Nigeria Customs Service Breaks Records with ₦7.28 Trillion Revenue in 2025

The Nigeria Customs Service (NCS) has achieved a historic revenue milestone, recording a total of ₦7.281 trillion in revenue for the 2025 fiscal year — significantly surpassing its annual target and marking one of its strongest financial performances in recent memory.

Comptroller-General of Customs, Bashir Adeniyi, disclosed the figures on Monday while delivering a keynote address at the 2026 World Customs Day celebration in Abuja. The event, which brought together government officials, private sector stakeholders, and international partners, highlighted the agency’s ongoing transformative agenda.

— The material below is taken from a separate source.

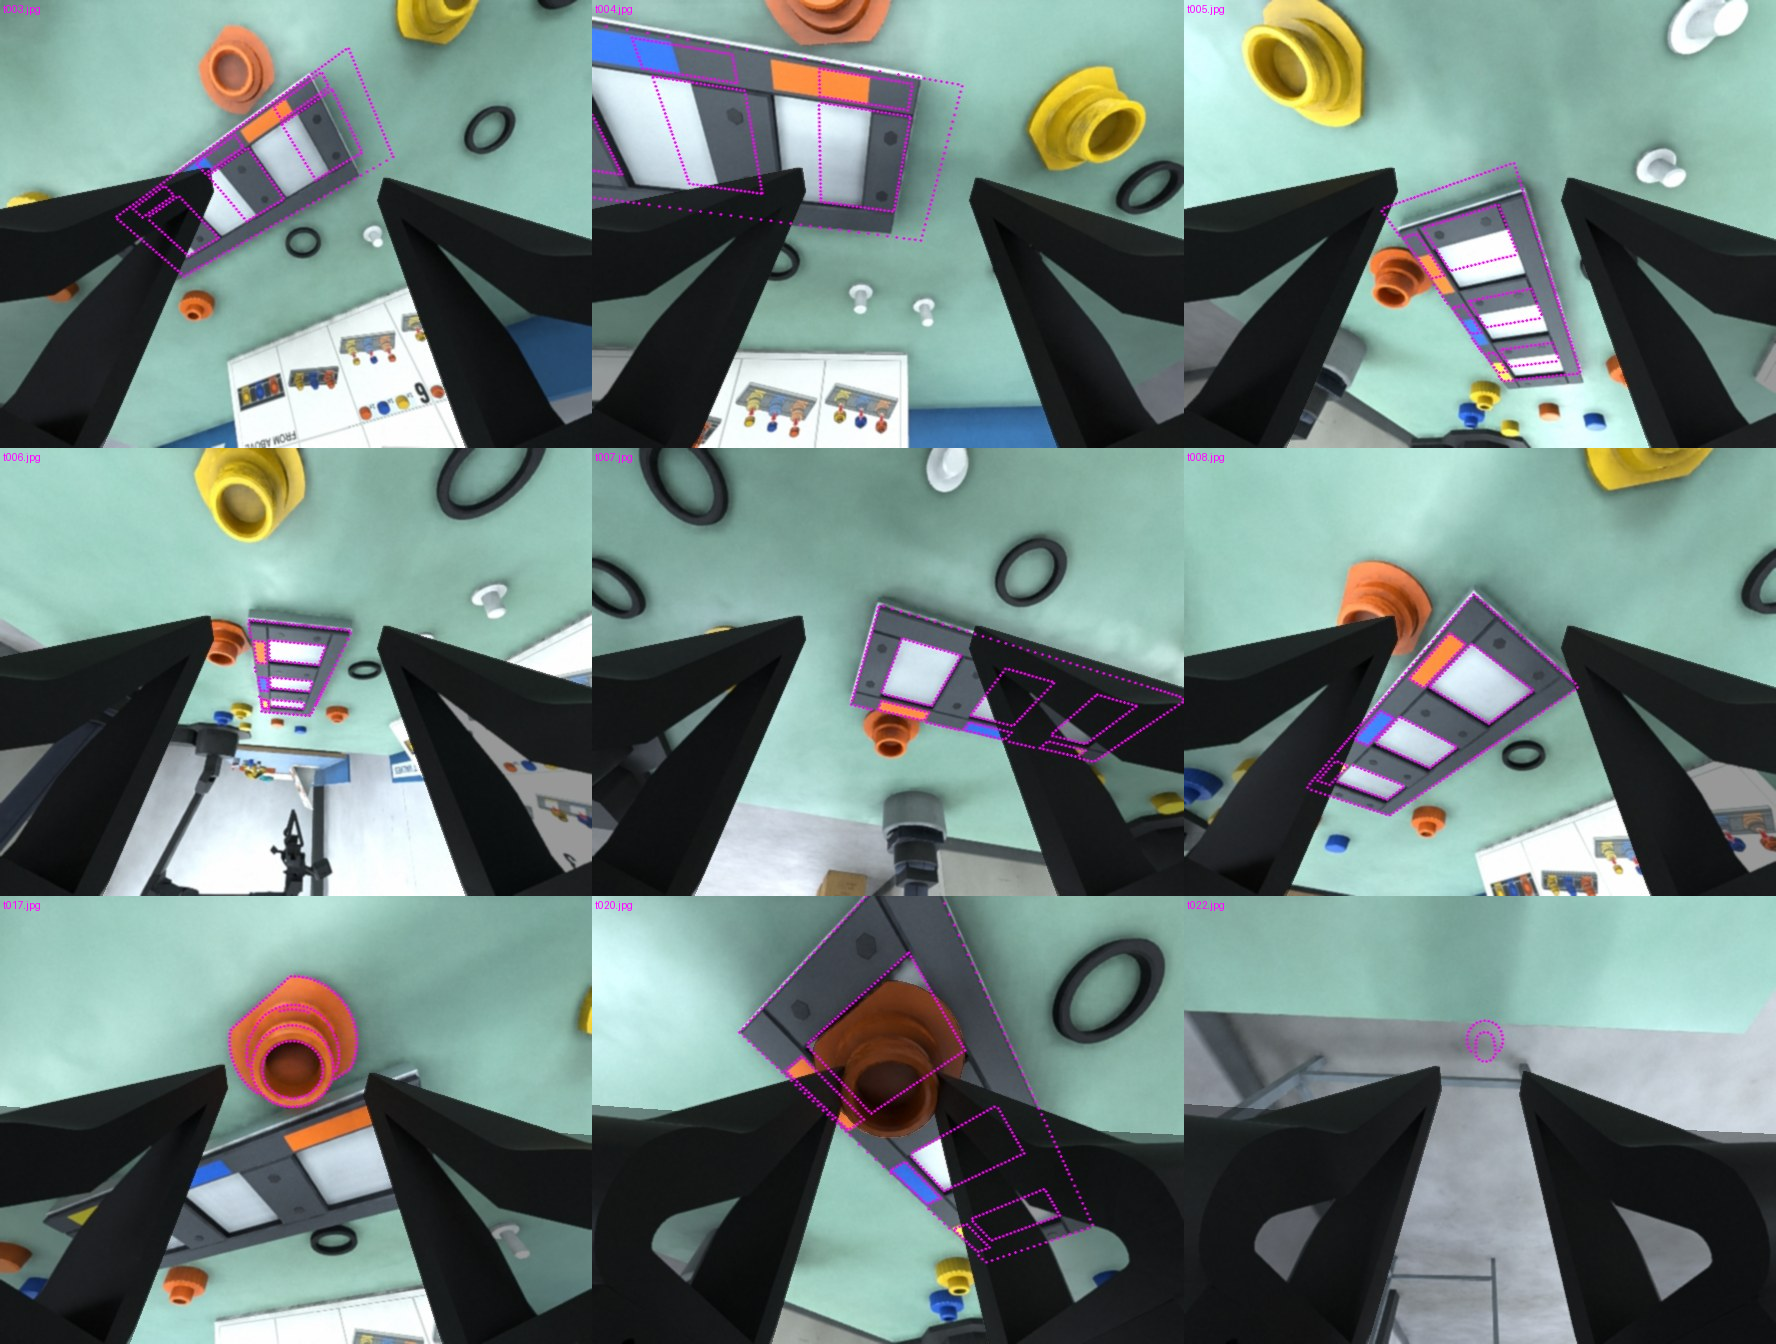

Revenue Outturn Exceeds Expectations

Adeniyi said the NCS initially set an annual revenue target of ₦6.584 trillion for 2025. However, actual collections exceeded this figure by ₦697 billion, representing a positive variance of more than 10 per cent above target. Year-on-year comparisons also revealed strong growth; customs receipts rose from ₦6.1 trillion in 2024 to ₦7.28 trillion in 2025 — a nearly 19 per cent increase.

“Ladies and gentlemen, even as we protect society and reform procedures, we must also sustain the financial health of the state,” Adeniyi said. “I am pleased to report that in 2025, the Nigeria Customs Service collected a total of ₦7.281 trillion, exceeding the target of ₦6.584 trillion with a positive variance of ₦697 billion, representing a growth of over 10 per cent against the target.”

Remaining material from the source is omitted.